11. Website security hardening
The need for improved security measures has dramatically increased over the last couple of years as there have been high-profile security breaches and consumer demand for greater security and privacy. This has led to the need for A/E/C firms to take a more proactive and deliberate approach to security. This includes converting your website to HTTPS, as well as implementing security hardening measures.
Hypertext Transport Protocol Security (HTTPS) websites use an SSL (Secure Sockets Layer) certificate to protect a site connection through authentication and encryption. While once only found on websites that involved the exchange of sensitive user data (such as banks, e-commerce sites, insurance, etc.), HTTPS is becoming more popular across the board. Unsurprisingly, Google is leading the charge for making the entire web more secure, even launching an HTTPS everywhere campaign. As part of their ongoing push for improving user experience they have also started including HTTPS as a ranking signal, and now give indexing priority to secure pages over unsecured pages.
To protect your website and ensure optimal performance, it’s now critical to implement a number of website security hardening measures. This starts with hosting your website on a professional-grade server, in order to provide a safer, faster, more reliable environment for your website (as opposed to an inexpensive grid platform that shares the space with many other (likely unsecure) websites. Nightly, full-site, incremental backups of your website files and database are also critical to ensure that you can fully restore your website at any time and all updates from the previous day will be safe and secure.
Lastly, a robust Website Application Firewall (WAF) and Intrusion Prevention System (IPS) should be implemented to protect your website by intercepting and inspecting all incoming HTTP/HTTPS requests to your website and stripping them of any malicious requests before they arrive safely at the server. You should also leverage a real-time detection and security monitoring platform that includes automatic virtual patching and hardening engines that offer real-time mitigation of threats. In other words, a simple free plugin is no longer sufficient to protect and monitor your website.

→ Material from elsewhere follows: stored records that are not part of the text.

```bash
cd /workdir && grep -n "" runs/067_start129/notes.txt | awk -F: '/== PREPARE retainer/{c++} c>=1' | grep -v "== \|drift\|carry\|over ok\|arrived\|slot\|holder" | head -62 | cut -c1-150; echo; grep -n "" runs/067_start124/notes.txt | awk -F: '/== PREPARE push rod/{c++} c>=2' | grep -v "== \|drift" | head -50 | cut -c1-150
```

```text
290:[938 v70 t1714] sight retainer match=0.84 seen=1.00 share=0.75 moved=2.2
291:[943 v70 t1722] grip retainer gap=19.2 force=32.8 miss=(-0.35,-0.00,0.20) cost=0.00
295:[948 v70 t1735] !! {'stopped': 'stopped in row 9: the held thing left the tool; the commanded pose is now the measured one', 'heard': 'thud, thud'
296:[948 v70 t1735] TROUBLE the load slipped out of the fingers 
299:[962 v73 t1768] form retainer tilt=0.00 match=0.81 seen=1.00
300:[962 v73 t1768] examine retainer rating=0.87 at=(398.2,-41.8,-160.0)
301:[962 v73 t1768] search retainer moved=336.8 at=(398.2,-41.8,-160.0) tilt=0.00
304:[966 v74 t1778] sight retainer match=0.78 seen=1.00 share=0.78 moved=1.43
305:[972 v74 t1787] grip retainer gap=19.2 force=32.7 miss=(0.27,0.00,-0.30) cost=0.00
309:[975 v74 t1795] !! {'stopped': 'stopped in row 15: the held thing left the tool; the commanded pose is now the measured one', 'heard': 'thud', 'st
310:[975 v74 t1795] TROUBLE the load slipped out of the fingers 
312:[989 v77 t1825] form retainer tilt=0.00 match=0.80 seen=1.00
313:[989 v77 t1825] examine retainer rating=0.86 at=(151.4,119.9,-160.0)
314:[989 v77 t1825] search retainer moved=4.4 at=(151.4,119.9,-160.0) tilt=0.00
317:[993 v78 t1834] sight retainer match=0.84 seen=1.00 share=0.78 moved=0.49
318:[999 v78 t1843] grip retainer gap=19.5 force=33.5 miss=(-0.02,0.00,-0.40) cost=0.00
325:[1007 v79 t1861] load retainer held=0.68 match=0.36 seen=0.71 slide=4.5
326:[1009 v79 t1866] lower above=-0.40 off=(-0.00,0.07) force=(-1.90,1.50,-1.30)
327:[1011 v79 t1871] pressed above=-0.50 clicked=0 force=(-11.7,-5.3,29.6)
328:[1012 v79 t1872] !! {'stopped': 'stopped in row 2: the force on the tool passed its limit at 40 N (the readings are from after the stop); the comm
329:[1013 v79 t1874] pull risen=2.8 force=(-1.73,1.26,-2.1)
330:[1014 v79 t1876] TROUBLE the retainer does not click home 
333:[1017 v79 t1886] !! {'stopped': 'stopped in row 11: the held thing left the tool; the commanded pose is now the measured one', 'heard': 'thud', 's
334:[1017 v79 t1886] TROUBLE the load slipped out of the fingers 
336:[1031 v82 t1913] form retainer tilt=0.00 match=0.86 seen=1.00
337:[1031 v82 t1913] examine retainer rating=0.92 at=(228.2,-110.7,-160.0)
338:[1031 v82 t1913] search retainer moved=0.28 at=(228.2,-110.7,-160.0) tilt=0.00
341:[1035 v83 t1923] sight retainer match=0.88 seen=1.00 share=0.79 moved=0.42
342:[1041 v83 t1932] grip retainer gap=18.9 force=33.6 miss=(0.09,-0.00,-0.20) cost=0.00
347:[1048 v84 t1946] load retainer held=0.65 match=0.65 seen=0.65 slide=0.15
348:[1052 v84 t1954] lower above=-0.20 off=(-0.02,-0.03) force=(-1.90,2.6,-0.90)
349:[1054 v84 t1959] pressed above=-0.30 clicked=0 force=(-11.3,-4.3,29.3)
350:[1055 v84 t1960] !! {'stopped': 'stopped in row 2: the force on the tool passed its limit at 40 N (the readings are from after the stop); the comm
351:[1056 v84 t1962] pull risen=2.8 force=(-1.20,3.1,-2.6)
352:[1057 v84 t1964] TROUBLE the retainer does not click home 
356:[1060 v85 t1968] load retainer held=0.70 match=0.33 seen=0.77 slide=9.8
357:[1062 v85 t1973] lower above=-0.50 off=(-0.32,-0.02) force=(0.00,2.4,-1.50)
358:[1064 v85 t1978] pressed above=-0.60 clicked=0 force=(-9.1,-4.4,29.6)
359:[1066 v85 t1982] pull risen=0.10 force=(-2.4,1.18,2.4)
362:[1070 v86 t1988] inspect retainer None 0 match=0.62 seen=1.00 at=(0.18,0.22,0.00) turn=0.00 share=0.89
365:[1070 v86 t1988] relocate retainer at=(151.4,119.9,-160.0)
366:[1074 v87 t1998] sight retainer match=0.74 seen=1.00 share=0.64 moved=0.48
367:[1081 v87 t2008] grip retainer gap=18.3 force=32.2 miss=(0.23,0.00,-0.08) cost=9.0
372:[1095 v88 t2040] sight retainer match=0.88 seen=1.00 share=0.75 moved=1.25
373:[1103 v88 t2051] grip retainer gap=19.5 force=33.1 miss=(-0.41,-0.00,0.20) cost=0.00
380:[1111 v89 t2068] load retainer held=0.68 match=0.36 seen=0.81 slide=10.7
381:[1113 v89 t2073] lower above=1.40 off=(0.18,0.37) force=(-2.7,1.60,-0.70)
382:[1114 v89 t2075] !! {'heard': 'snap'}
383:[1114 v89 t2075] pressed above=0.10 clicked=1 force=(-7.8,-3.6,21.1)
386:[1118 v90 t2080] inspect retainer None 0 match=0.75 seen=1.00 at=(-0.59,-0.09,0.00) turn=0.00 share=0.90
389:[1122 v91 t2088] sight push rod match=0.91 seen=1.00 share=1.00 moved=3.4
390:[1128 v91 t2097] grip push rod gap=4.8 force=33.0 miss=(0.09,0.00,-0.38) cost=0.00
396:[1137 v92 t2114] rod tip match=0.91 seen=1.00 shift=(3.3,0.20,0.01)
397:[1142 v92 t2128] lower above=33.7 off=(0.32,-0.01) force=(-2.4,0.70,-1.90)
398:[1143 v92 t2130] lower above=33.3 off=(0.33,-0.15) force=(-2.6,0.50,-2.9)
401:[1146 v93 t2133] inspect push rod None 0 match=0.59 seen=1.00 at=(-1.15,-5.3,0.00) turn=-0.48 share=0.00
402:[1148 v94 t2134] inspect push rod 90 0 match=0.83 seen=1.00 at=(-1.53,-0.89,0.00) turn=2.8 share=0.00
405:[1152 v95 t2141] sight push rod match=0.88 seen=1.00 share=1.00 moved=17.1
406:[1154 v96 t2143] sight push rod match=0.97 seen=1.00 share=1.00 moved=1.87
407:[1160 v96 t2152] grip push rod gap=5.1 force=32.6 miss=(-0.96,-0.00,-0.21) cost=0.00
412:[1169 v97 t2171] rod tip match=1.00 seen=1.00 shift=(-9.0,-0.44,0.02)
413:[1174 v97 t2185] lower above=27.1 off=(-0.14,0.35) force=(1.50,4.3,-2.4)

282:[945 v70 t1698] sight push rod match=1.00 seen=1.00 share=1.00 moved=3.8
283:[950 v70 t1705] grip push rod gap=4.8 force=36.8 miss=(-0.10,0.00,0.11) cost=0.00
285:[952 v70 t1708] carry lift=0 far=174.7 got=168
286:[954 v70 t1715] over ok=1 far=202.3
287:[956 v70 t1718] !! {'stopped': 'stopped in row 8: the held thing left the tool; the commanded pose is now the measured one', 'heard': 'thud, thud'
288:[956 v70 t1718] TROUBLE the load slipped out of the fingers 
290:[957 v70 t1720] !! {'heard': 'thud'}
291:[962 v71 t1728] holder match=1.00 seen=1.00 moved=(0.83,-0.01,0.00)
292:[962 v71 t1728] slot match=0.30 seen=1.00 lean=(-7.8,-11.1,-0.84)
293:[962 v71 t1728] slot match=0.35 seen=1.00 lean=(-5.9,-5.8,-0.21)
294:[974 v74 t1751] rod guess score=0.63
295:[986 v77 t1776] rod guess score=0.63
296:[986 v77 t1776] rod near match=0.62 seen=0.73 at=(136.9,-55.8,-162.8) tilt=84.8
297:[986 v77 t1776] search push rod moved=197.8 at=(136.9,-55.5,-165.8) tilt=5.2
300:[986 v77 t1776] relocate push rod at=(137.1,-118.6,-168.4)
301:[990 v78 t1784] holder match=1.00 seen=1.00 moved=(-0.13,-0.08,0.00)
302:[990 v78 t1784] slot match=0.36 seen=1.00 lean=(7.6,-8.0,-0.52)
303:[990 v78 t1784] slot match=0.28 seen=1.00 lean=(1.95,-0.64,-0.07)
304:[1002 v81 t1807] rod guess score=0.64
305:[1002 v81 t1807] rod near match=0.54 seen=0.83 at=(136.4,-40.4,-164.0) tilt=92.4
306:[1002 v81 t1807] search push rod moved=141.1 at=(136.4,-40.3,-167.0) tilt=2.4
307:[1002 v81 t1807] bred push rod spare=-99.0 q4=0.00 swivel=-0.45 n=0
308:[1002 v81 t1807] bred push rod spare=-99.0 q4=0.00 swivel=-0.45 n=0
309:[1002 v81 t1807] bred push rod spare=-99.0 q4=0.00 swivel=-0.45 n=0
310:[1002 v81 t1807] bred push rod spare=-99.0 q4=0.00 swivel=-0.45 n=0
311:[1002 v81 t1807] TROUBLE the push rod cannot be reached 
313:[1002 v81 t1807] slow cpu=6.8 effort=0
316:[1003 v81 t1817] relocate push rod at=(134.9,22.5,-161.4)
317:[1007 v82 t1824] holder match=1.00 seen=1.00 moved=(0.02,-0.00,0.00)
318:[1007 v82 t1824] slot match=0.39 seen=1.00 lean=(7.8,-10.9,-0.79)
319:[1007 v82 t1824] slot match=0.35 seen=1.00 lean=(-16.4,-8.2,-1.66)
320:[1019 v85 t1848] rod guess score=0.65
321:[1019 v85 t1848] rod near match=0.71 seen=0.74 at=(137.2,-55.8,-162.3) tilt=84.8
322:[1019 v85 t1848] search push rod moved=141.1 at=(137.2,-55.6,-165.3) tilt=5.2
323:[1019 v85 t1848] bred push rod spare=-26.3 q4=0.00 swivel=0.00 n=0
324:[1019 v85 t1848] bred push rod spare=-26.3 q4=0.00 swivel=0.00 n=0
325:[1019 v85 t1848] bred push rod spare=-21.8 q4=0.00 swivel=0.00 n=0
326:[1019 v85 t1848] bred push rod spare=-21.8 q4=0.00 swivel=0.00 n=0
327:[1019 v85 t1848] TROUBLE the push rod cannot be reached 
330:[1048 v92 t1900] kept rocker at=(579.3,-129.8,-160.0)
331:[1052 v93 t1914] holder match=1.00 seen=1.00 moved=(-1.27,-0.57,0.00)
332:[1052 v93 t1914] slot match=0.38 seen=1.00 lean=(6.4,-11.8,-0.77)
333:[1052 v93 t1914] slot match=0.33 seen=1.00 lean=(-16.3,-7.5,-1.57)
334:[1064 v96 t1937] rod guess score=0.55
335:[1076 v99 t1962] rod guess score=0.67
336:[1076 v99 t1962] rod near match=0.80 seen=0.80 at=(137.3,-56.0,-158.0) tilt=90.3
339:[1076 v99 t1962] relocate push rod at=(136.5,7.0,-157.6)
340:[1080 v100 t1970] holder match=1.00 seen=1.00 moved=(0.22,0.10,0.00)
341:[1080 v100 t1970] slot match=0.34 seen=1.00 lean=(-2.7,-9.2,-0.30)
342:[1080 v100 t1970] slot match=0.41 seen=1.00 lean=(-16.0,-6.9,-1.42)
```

12. Page speed and performance optimization
Having a rapidly loading website is an increasingly crucial factor of both user experience (UX) and search engine optimization (SEO). Today’s user expects a website to load quickly, and those that don’t will likely experience negative consequences as a result. The Aberdeen Group conducted research that found a one-second delay in page load time yields 11% fewer page views, a 16% decrease in customer satisfaction and an 7% loss in conversions. Google has also indicated that site load speed is one of the signals used by its algorithm to rank pages.
As websites continue to evolve to become much more complex and content-heavy, it’s important to make sure page speed and performance optimization has been performed on your website to reduce page load speed as much as possible. There are numerous factors that affect page load speed with many requiring the aid of a proficient web development partner.
Build more than just a digital brochure
As marketing in the A/E/C industry is evolving, one of the primary cornerstones of your overall marketing strategy should be to develop a robust, growth-focused website. These features outlined are just some of the “must-haves” needed to make your website more than just a digital brochure, but a tool for business development and audience engagement.